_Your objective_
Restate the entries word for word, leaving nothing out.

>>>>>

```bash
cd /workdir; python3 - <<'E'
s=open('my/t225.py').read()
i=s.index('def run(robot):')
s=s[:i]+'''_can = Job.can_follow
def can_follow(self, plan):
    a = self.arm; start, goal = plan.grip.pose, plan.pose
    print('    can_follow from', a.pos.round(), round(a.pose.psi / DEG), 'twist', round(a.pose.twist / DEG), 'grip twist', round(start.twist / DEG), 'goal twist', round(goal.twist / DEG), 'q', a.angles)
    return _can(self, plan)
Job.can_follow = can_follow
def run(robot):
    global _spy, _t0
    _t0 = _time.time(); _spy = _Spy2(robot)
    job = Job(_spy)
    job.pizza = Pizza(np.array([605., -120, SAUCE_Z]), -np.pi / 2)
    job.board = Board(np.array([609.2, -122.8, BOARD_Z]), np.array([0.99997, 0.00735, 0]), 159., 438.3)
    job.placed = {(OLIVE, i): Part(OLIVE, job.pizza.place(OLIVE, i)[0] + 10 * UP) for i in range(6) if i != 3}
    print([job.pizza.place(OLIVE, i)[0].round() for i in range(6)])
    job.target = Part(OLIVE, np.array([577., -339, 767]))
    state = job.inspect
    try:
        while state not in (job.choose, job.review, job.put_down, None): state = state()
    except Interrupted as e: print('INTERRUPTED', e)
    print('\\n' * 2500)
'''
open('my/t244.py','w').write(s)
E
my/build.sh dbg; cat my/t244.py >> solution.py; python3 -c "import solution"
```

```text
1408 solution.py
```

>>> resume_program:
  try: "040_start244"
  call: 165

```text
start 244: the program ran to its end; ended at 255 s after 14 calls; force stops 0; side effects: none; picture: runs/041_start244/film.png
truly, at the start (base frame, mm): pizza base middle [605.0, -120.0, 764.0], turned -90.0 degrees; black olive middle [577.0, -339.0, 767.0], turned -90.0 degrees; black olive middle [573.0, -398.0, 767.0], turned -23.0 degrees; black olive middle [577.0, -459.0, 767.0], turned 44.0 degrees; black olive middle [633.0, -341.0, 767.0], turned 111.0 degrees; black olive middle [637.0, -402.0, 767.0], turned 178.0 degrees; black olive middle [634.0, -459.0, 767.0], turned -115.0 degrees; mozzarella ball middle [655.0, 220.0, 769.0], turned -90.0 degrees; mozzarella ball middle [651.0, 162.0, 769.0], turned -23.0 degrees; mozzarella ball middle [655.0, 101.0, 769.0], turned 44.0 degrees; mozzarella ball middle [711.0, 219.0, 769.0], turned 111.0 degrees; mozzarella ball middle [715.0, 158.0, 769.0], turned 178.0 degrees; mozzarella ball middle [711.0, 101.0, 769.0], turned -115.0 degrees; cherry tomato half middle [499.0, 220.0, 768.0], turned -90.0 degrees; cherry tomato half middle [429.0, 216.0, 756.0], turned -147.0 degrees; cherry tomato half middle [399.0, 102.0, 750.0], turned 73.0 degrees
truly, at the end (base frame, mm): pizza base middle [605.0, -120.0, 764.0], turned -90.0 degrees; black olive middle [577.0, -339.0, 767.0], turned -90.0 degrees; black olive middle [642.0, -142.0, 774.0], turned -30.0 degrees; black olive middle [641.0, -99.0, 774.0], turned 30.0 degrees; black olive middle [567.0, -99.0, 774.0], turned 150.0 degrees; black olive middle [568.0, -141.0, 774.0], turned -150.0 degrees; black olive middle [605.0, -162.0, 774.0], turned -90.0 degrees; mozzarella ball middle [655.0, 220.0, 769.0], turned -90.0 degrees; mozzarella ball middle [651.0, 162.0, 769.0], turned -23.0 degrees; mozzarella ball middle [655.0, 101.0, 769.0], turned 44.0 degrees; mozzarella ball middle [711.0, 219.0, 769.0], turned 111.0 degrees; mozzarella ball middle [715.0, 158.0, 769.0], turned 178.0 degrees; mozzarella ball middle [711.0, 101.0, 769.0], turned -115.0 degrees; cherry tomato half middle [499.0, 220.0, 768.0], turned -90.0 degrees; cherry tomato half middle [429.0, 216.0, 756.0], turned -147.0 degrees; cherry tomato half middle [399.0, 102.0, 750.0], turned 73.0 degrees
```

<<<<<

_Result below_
```bash
cd /workdir; python3 - <<'E'
s=open('my/t225.py').read()
i=s.index('def run(robot):')
s=s[:i]+'''_can = Job.can_follow
def can_follow(self, plan):
    a = self.arm; start, goal = plan.grip.pose, plan.pose
    print('    can_follow from', a.pos.round(), round(a.pose.psi / DEG), 'twist', round(a.pose.twist / DEG), 'grip twist', round(start.twist / DEG), 'goal twist', round(goal.twist / DEG), 'q', a.angles)
    return _can(self, plan)
Job.can_follow = can_follow
def run(robot):
    global _spy, _t0
    _t0 = _time.time(); _spy = _Spy2(robot)
    job = Job(_spy)
    job.pizza = Pizza(np.array([605., -120, SAUCE_Z]), -np.pi / 2)
    job.board = Board(np.array([609.2, -122.8, BOARD_Z]), np.array([0.99997, 0.00735, 0]), 159., 438.3)
    job.placed = {(OLIVE, i): Part(OLIVE, job.pizza.place(OLIVE, i)[0] + 10 * UP) for i in range(6) if i != 3}
    print([job.pizza.place(OLIVE, i)[0].round() for i in range(6)])
    job.target = Part(OLIVE, np.array([577., -339, 767]))
    state = job.inspect
    try:
        while state not in (job.choose, job.review, job.put_down, None): state = state()
    except Interrupted as e: print('INTERRUPTED', e)
    print('\\n' * 2500)
'''
open('my/t244.py','w').write(s)
E
my/build.sh dbg; cat my/t244.py >> solution.py; python3 -c "import solution"
```

```text
1408 solution.py
```

>>> resume_program:
  try: "040_start244"
  call: 165

```text
start 244: the program ran to its end; ended at 255 s after 14 calls; force stops 0; side effects: none; picture: runs/041_start244/film.png
truly, at the start (base frame, mm): pizza base middle [605.0, -120.0, 764.0], turned -90.0 degrees; black olive middle [577.0, -339.0, 767.0], turned -90.0 degrees; black olive middle [573.0, -398.0, 767.0], turned -23.0 degrees; black olive middle [577.0, -459.0, 767.0], turned 44.0 degrees; black olive middle [633.0, -341.0, 767.0], turned 111.0 degrees; black olive middle [637.0, -402.0, 767.0], turned 178.0 degrees; black olive middle [634.0, -459.0, 767.0], turned -115.0 degrees; mozzarella ball middle [655.0, 220.0, 769.0], turned -90.0 degrees; mozzarella ball middle [651.0, 162.0, 769.0], turned -23.0 degrees; mozzarella ball middle [655.0, 101.0, 769.0], turned 44.0 degrees; mozzarella ball middle [711.0, 219.0, 769.0], turned 111.0 degrees; mozzarella ball middle [715.0, 158.0, 769.0], turned 178.0 degrees; mozzarella ball middle [711.0, 101.0, 769.0], turned -115.0 degrees; cherry tomato half middle [499.0, 220.0, 768.0], turned -90.0 degrees; cherry tomato half middle [429.0, 216.0, 756.0], turned -147.0 degrees; cherry tomato half middle [399.0, 102.0, 750.0], turned 73.0 degrees
truly, at the end (base frame, mm): pizza base middle [605.0, -120.0, 764.0], turned -90.0 degrees; black olive middle [577.0, -339.0, 767.0], turned -90.0 degrees; black olive middle [642.0, -142.0, 774.0], turned -30.0 degrees; black olive middle [641.0, -99.0, 774.0], turned 30.0 degrees; black olive middle [567.0, -99.0, 774.0], turned 150.0 degrees; black olive middle [568.0, -141.0, 774.0], turned -150.0 degrees; black olive middle [605.0, -162.0, 774.0], turned -90.0 degrees; mozzarella ball middle [655.0, 220.0, 769.0], turned -90.0 degrees; mozzarella ball middle [651.0, 162.0, 769.0], turned -23.0 degrees; mozzarella ball middle [655.0, 101.0, 769.0], turned 44.0 degrees; mozzarella ball middle [711.0, 219.0, 769.0], turned 111.0 degrees; mozzarella ball middle [715.0, 158.0, 769.0], turned 178.0 degrees; mozzarella ball middle [711.0, 101.0, 769.0], turned -115.0 degrees; cherry tomato half middle [499.0, 220.0, 768.0], turned -90.0 degrees; cherry tomato half middle [429.0, 216.0, 756.0], turned -147.0 degrees; cherry tomato half middle [399.0, 102.0, 750.0], turned 73.0 degrees
```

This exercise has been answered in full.